With so little trust left in the NPS, and CRCs still new, Napo and the unions have a central role, not only in pushing for positive change but in facilitating and leading the conversation around all of these issues and how they relate back to reward. The employers’ can’t safely do this without us but we can’t do this in a centrally led, dogmatic way either – there are no easy or magic ways to get around these challenges and they’re so intrinsically linked to professional delivery at all levels that Napo will have to carefully and honestly engage with members at all levels throughout the difficult negotiations.

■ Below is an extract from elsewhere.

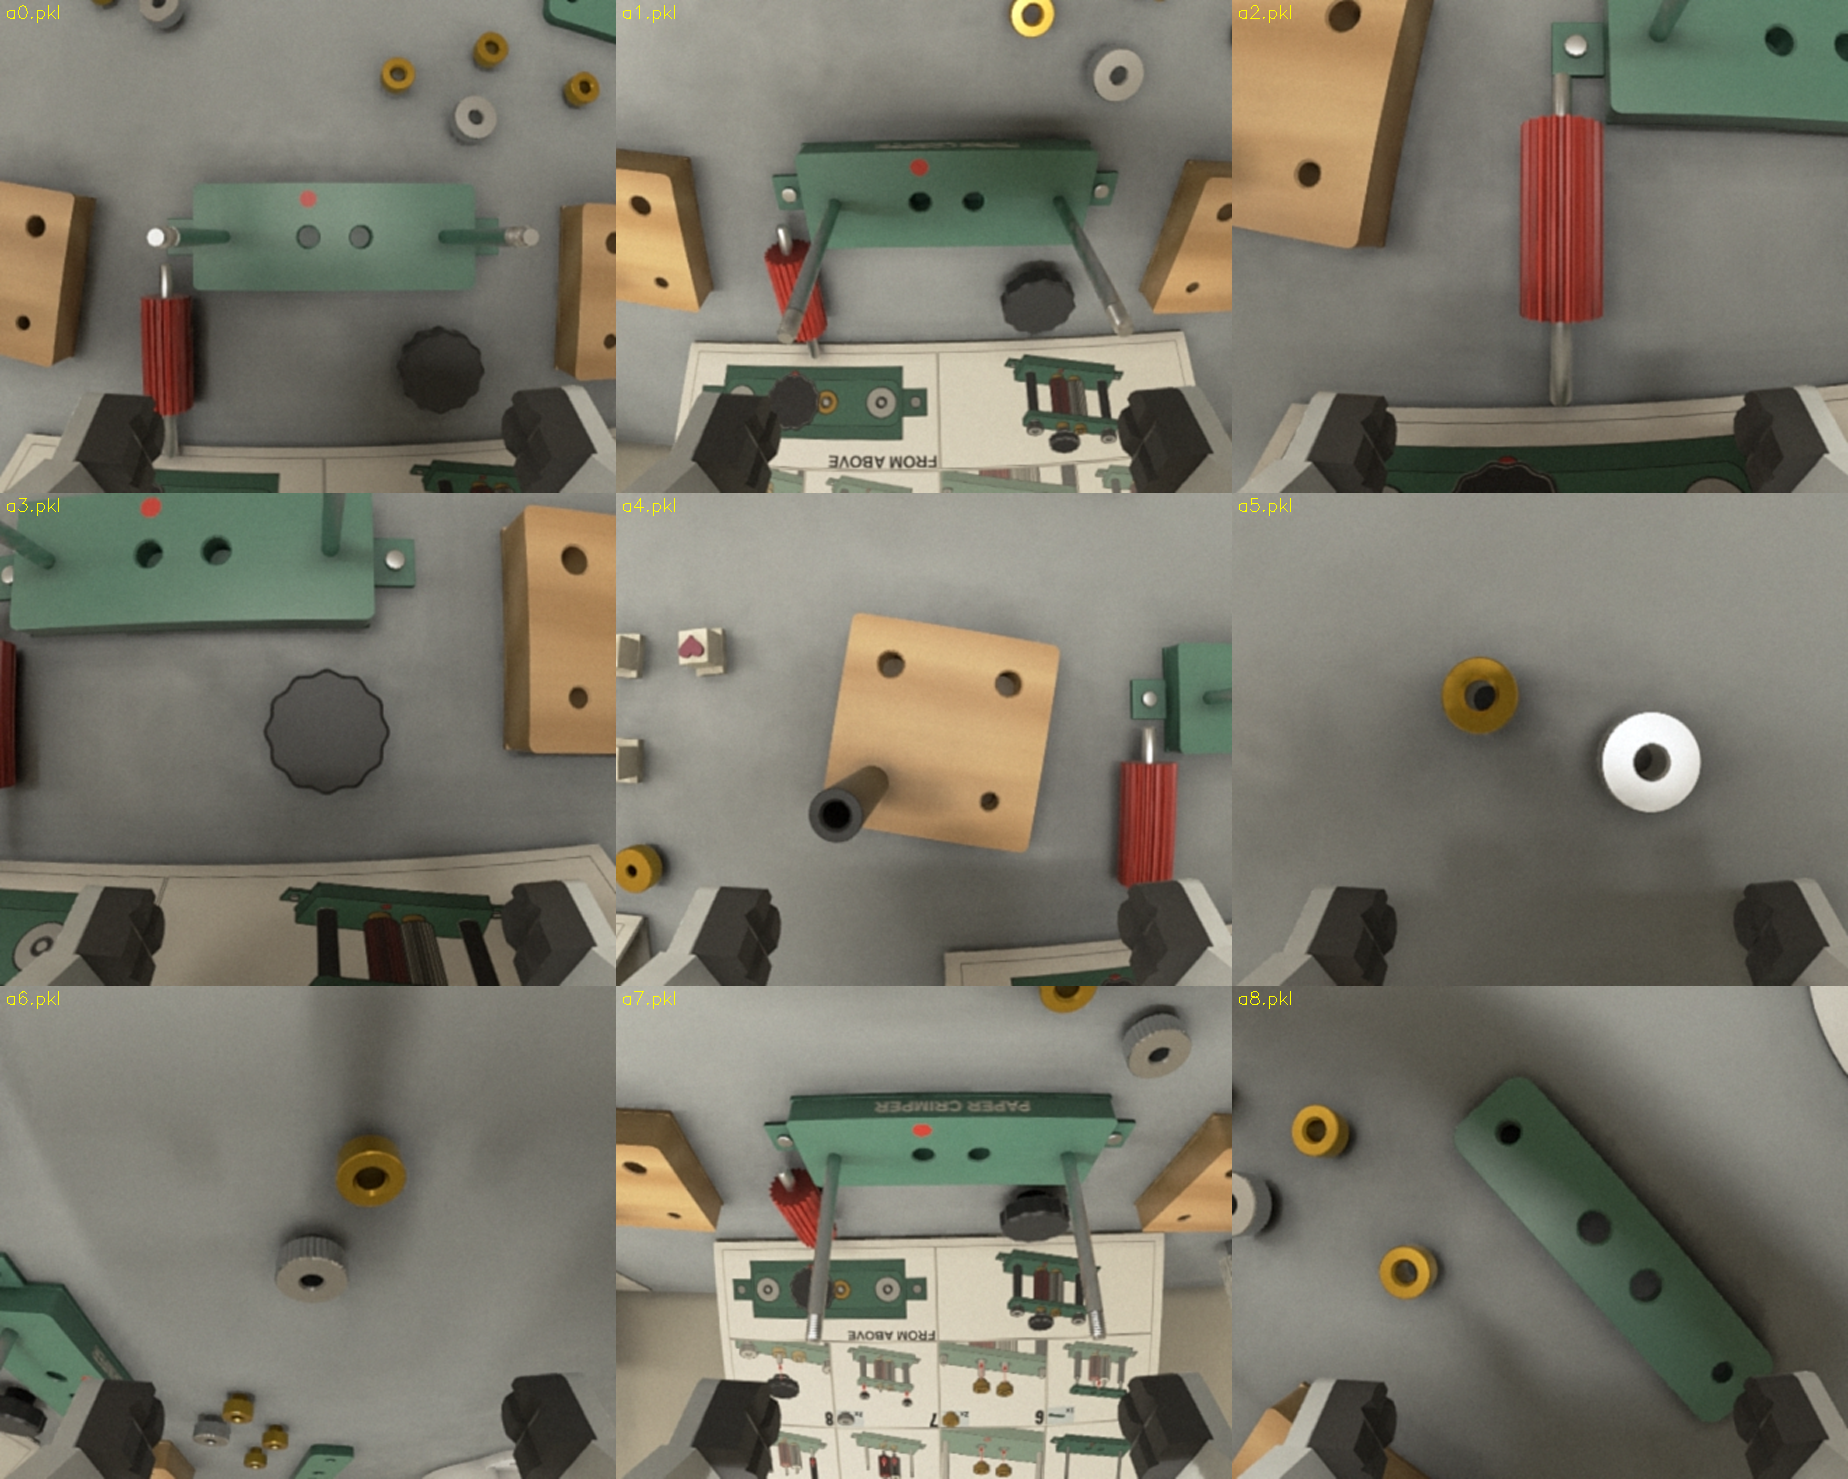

This means the process can’t be quick. It therefore follows that Osborne and HM Treasury’s dogma and dictates can’t hold. Napo will be demanding that MoJ immediately set-out the business case for significant additional funding not just this year but throughout the period of this parliament to support and facilitate safe and sustainable pay reform across probation. This must be invested in starting to relieve the pressure built up in the system with above inflation pay rises in the short term, and adequate monies set aside to buy-out contractual progression up front and before new systems can be implemented.

It also means addressing the difficult question of how you avoid a probation free-for-all now that TR has introduced new labour markets competition for staff when there are staff shortages, whilst making probation work more secure and appealing. This problem was at the heart of why NOMS agreed to retaining a single NNC for pay and terms and conditions as part of the TR process – but making that work in relation to pay when there are 22 competing employers on one side of the national bargaining table is challenging. One solution could be taking pay out of the political arena but all sides would only buy into that if they were sure they’d still have input into discussions and access to fair, sustainable and adequate funding – that would genuinely require Osborne letting go of the controls.

There are interesting times ahead. Look out for ways you can participate and have your say in your union’s discussions.